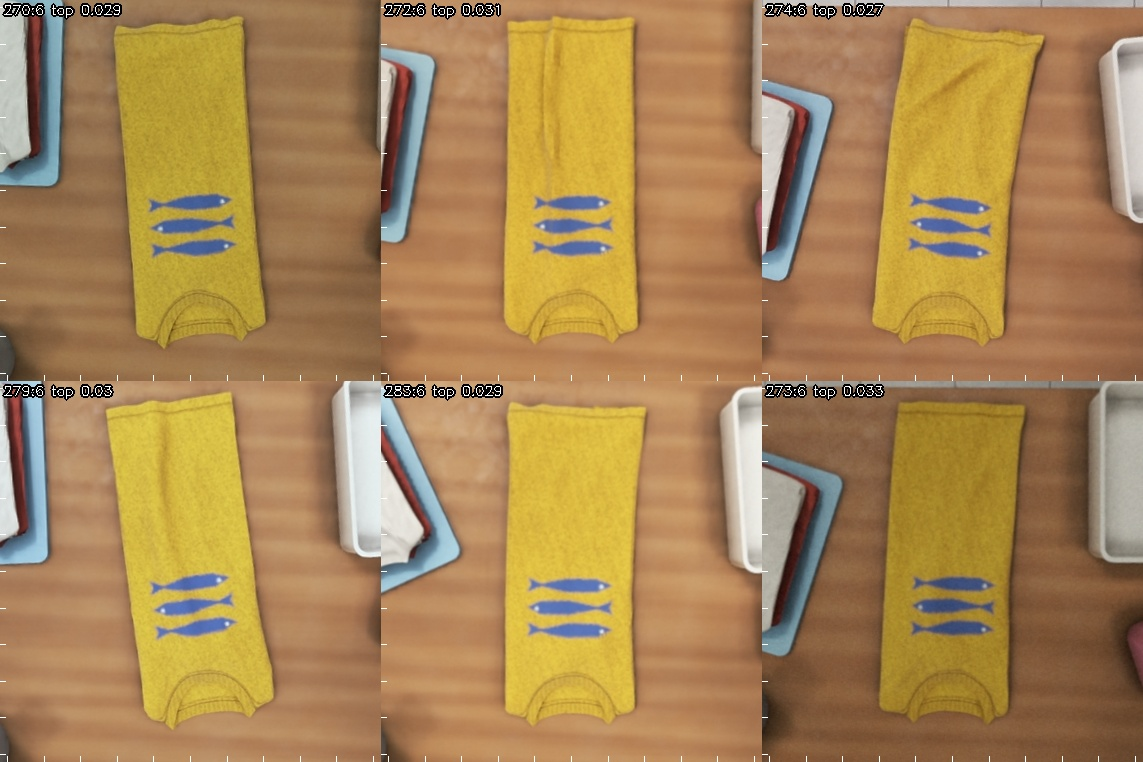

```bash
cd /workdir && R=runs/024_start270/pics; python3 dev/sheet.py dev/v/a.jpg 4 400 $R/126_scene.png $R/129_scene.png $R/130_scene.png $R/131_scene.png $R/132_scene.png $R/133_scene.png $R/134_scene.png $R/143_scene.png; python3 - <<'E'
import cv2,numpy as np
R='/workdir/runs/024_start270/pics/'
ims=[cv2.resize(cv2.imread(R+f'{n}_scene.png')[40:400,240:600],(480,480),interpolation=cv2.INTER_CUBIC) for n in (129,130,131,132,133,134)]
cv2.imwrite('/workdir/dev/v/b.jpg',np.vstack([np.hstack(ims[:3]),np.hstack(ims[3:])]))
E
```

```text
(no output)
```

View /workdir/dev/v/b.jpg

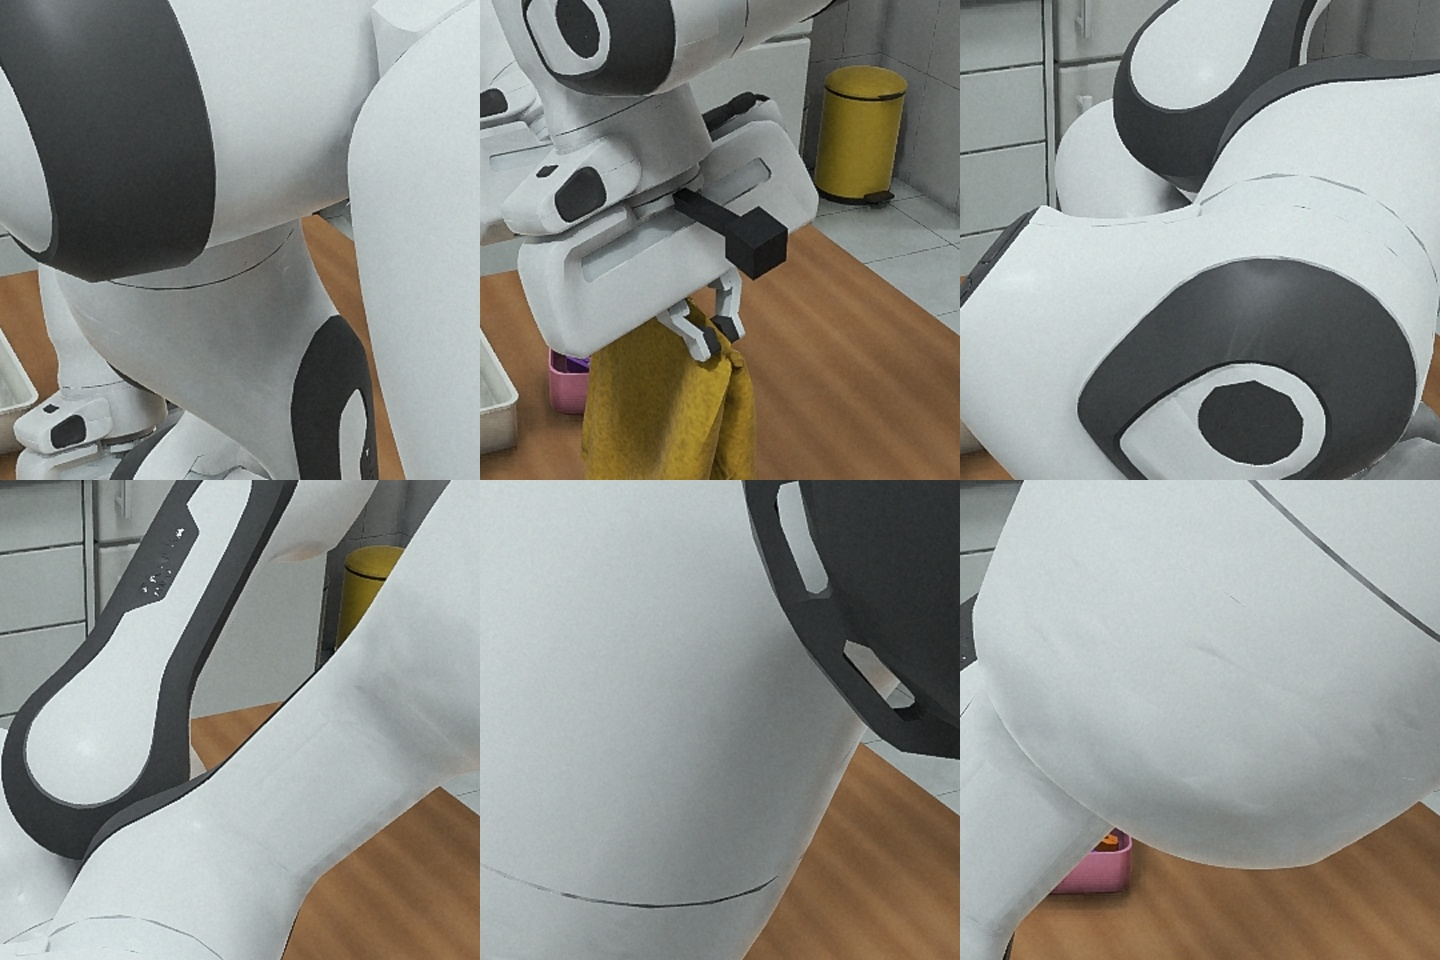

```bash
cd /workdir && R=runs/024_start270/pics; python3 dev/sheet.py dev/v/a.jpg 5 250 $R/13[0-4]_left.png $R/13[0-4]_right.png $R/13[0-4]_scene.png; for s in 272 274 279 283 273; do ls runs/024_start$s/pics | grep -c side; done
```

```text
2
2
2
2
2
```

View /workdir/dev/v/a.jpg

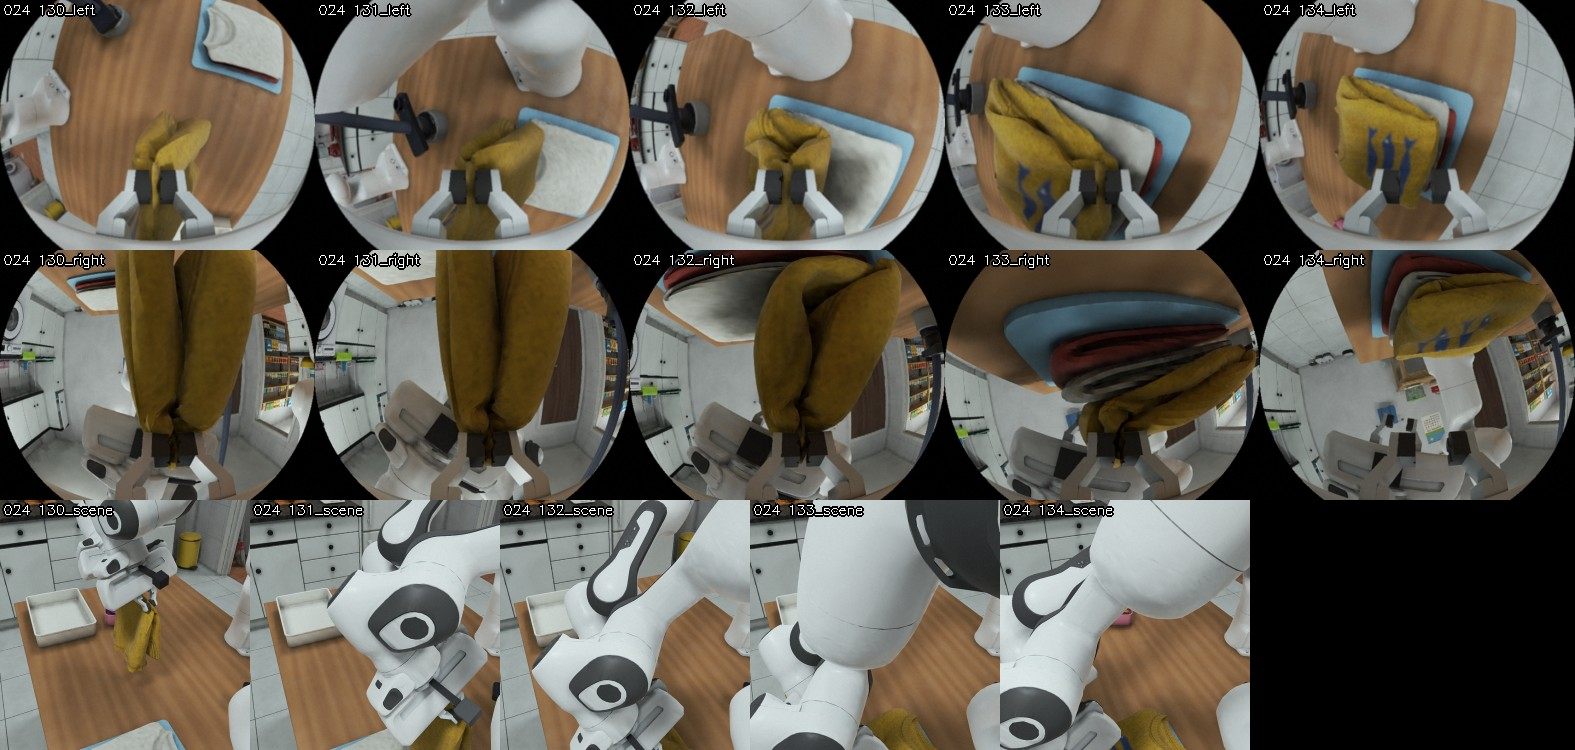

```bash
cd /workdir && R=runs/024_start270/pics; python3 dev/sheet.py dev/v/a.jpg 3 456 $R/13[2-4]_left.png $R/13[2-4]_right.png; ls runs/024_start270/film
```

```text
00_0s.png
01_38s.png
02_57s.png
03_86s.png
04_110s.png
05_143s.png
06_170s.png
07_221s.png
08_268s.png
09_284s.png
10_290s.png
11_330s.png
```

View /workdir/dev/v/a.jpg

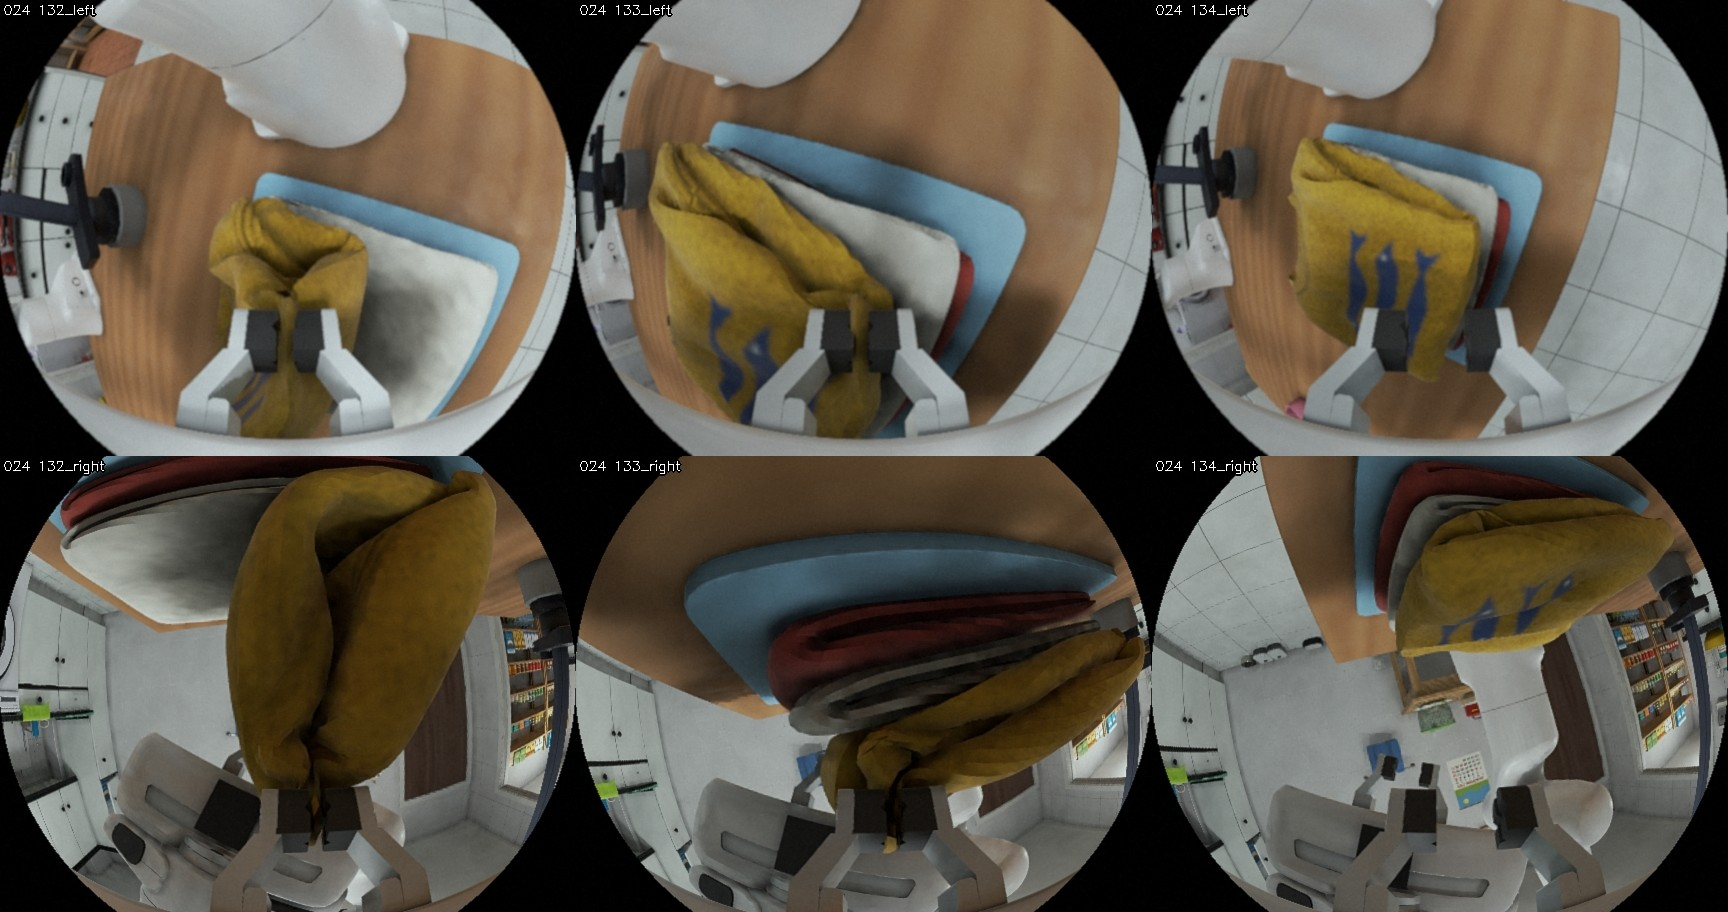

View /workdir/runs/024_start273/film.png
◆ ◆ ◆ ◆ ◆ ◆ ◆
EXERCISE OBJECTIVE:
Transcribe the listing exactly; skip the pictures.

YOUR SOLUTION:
```bash
cd /workdir && R=runs/024_start270/pics; python3 dev/sheet.py dev/v/a.jpg 4 400 $R/126_scene.png $R/129_scene.png $R/130_scene.png $R/131_scene.png $R/132_scene.png $R/133_scene.png $R/134_scene.png $R/143_scene.png; python3 - <<'E'
import cv2,numpy as np
R='/workdir/runs/024_start270/pics/'
ims=[cv2.resize(cv2.imread(R+f'{n}_scene.png')[40:400,240:600],(480,480),interpolation=cv2.INTER_CUBIC) for n in (129,130,131,132,133,134)]
cv2.imwrite('/workdir/dev/v/b.jpg',np.vstack([np.hstack(ims[:3]),np.hstack(ims[3:])]))
E
```

```text
(no output)
```

View /workdir/dev/v/b.jpg


```bash
cd /workdir && R=runs/024_start270/pics; python3 dev/sheet.py dev/v/a.jpg 5 250 $R/13[0-4]_left.png $R/13[0-4]_right.png $R/13[0-4]_scene.png; for s in 272 274 279 283 273; do ls runs/024_start$s/pics | grep -c side; done
```

```text
2
2
2
2
2
```

View /workdir/dev/v/a.jpg


```bash
cd /workdir && R=runs/024_start270/pics; python3 dev/sheet.py dev/v/a.jpg 3 456 $R/13[2-4]_left.png $R/13[2-4]_right.png; ls runs/024_start270/film
```

```text
00_0s.png
01_38s.png
02_57s.png
03_86s.png
04_110s.png
05_143s.png
06_170s.png
07_221s.png
08_268s.png
09_284s.png
10_290s.png
11_330s.png
```

View /workdir/dev/v/a.jpg


View /workdir/runs/024_start273/film.png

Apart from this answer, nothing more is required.